This is the third in a new series of blogs written for our website by Humanity Project Founder, Bob Knotts, a playwright, poet and author of the book “Beyond Me: Dissecting Ego To Find The Innate Love At Humanity’s Core.” These blogs offer a more personal perspective on the goodness and inherent value of humanity, ideas that are the foundation of the Humanity Project’s work.
I learned this lesson as a child who was badly bullied by several neighborhood boys. There is a difference, often a big difference, between the individual and the group. Living in our small Ohio town, I got along wonderfully most of the time when alone with one of my friends. But when more than one other boy was part of the mix, especially whenever several of us played together, the atmosphere changed. The kid who had been nice to me when throwing a baseball back and forth the day before, just the two of us, suddenly had become aggressive. Often hostile, demeaning, even threatening. I couldn’t understand why back then. Now I believe I do understand. And I also believe that this very fact of human life may offer us some reassurance as adults, oddly enough.
Every individual has a powerful reservoir of goodness, decency, love within them. I feel certain of this based on my 67 years of life, most of which I’ve worked as a writer and a close observer of my fellow Homo sapiens. But this reservoir can seem to vanish as if a mirage when we human beings coalesce into a group. The basic reason, I believe, is that nearly all individuals worry obsessively about the opinion of others. We want to impress, show off or find some form of validation that makes us feel good individually. As the great psychologist and philosopher, William James expressed this: “The deepest principle in human nature is the craving to be appreciated.” And when we seek this outside approval, we sometimes lose our bearings as an individual.

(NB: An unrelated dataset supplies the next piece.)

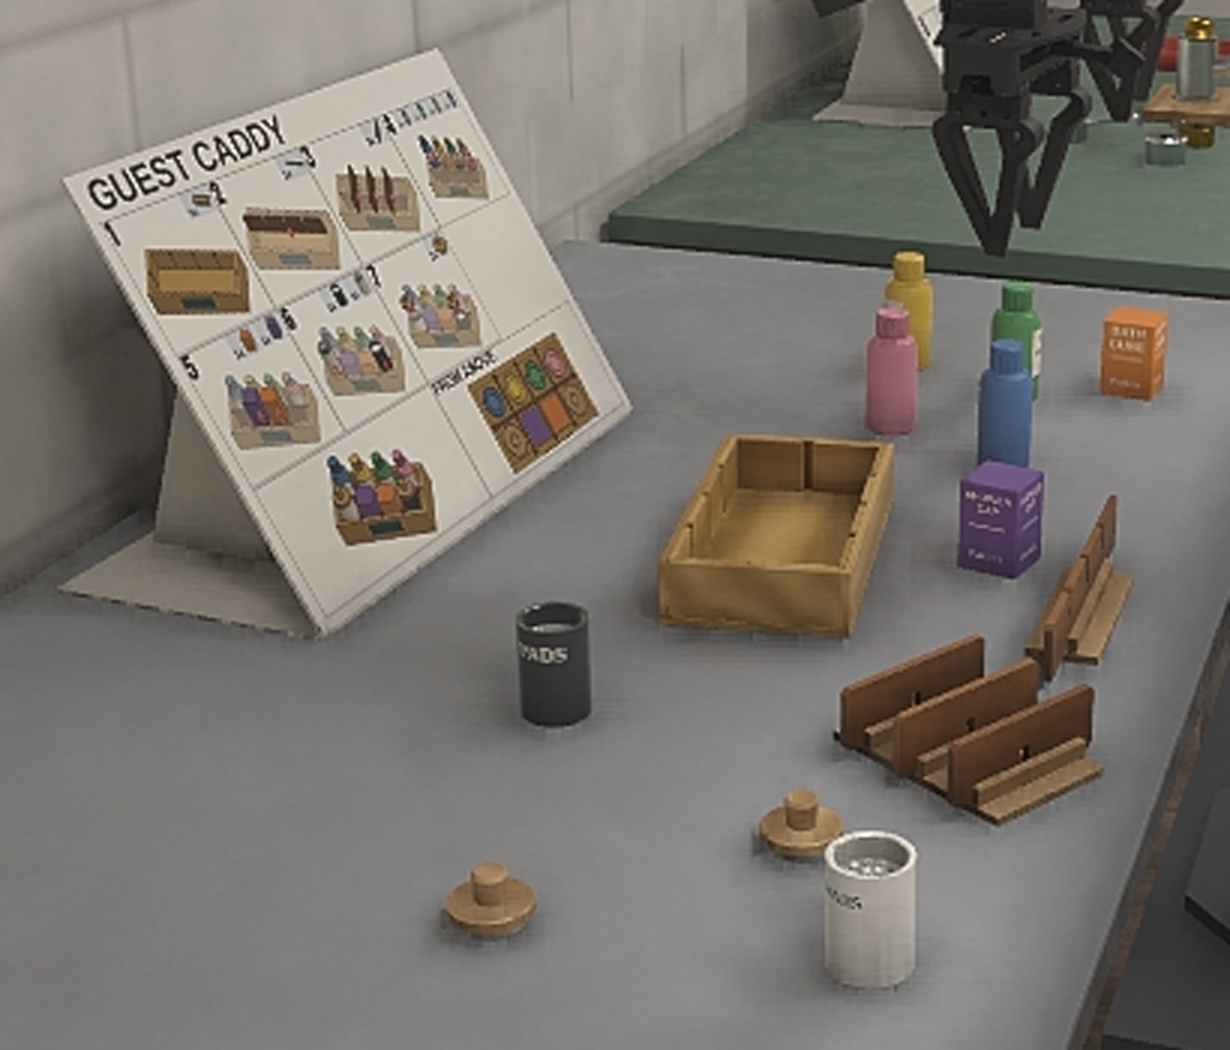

We may feel things, think things, say and do things we wouldn’t without someone watching. We can even become hostile, demeaning, threatening. Or worse.
Yet I take great hope in the individual goodness of human beings. And I would suggest that you should too.
Why? Think about it. If I’m right, this means that everyone you know, everyone you meet, has a good heart down at the foundation of their being. And it’s usually possible to reach that goodness inside people — if we don’t judge them. That’s why the Humanity Project teaches our kids and adults alike a concept I call “shared value.” We shift our conscious attention, focusing less on what others think of us, more on what others think of themselves. This helps diminish our tendency to quickly and harshly judge other people, extending toward them a more accepting attitude. And that attitude in turn helps us feel better about ourselves by reducing our worry about the opinions of others. The value is shared.
Yes, it’s true. When people get with other people, we change. Too frequently, not for the better. We maneuver and connive for personal advantage. We often lie and cheat, sometimes steal or act violently. Even crowded highways can bring out our worst, many drivers scooting through traffic with reckless abandon to get ahead of a few cars for no sensible reason. The many problems of our society are the problems of individuals interacting with other individuals. These problems are rooted in the human desire for approval in one way or another. But I am now convinced this is a correctable situation. Individuals can learn to transcend ego for the benefit of others and themselves. We can raise children who learn to acquire feelings of their value more from within than from without.
Until that day comes, we all can harbor a justifiable hope for humanity. And a firm belief in the goodness and inherent equal value of every individual. There’s nothing truly wrong with any one of us as a human being. Once we learn to accept this and relax about ourselves, our individual value will no longer seem at stake when we’re around other people. And our society can begin to prize cooperation over competition, partnership over pettiness, taking a grand step forward in the cultural evolution of our species.